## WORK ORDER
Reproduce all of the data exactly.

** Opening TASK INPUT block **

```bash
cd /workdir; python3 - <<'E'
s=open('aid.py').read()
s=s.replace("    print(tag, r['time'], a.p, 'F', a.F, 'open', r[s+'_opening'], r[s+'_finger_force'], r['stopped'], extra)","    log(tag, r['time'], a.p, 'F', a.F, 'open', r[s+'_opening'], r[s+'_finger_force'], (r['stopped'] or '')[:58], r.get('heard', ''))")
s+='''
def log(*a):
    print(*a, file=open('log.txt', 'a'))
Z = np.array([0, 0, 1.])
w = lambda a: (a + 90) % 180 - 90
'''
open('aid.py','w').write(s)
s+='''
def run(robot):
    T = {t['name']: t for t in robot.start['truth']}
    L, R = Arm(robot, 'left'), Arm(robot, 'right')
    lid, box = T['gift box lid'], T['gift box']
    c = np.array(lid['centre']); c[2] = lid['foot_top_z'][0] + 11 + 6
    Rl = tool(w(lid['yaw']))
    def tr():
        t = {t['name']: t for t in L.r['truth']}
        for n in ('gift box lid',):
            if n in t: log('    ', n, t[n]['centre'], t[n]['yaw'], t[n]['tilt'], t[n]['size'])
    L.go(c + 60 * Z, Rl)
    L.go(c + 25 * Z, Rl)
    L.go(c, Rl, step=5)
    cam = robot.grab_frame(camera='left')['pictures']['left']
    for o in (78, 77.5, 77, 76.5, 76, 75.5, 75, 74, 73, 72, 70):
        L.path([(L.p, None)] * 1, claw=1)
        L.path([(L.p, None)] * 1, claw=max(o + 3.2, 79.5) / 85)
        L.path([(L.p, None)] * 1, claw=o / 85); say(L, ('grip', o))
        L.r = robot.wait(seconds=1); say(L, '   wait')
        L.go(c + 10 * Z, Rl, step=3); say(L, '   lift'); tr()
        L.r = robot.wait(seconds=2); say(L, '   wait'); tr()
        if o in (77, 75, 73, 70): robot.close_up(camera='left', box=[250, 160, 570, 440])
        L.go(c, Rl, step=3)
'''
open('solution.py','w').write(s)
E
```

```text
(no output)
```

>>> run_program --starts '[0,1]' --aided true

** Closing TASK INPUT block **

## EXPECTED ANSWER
```bash
cd /workdir; python3 - <<'E'
s=open('aid.py').read()
s=s.replace("    print(tag, r['time'], a.p, 'F', a.F, 'open', r[s+'_opening'], r[s+'_finger_force'], r['stopped'], extra)","    log(tag, r['time'], a.p, 'F', a.F, 'open', r[s+'_opening'], r[s+'_finger_force'], (r['stopped'] or '')[:58], r.get('heard', ''))")
s+='''
def log(*a):
    print(*a, file=open('log.txt', 'a'))
Z = np.array([0, 0, 1.])
w = lambda a: (a + 90) % 180 - 90
'''
open('aid.py','w').write(s)
s+='''
def run(robot):
    T = {t['name']: t for t in robot.start['truth']}
    L, R = Arm(robot, 'left'), Arm(robot, 'right')
    lid, box = T['gift box lid'], T['gift box']
    c = np.array(lid['centre']); c[2] = lid['foot_top_z'][0] + 11 + 6
    Rl = tool(w(lid['yaw']))
    def tr():
        t = {t['name']: t for t in L.r['truth']}
        for n in ('gift box lid',):
            if n in t: log('    ', n, t[n]['centre'], t[n]['yaw'], t[n]['tilt'], t[n]['size'])
    L.go(c + 60 * Z, Rl)
    L.go(c + 25 * Z, Rl)
    L.go(c, Rl, step=5)
    cam = robot.grab_frame(camera='left')['pictures']['left']
    for o in (78, 77.5, 77, 76.5, 76, 75.5, 75, 74, 73, 72, 70):
        L.path([(L.p, None)] * 1, claw=1)
        L.path([(L.p, None)] * 1, claw=max(o + 3.2, 79.5) / 85)
        L.path([(L.p, None)] * 1, claw=o / 85); say(L, ('grip', o))
        L.r = robot.wait(seconds=1); say(L, '   wait')
        L.go(c + 10 * Z, Rl, step=3); say(L, '   lift'); tr()
        L.r = robot.wait(seconds=2); say(L, '   wait'); tr()
        if o in (77, 75, 73, 70): robot.close_up(camera='left', box=[250, 160, 570, 440])
        L.go(c, Rl, step=3)
'''
open('solution.py','w').write(s)
E
```

```text
(no output)
```

>>> run_program --starts '[0,1]' --aided true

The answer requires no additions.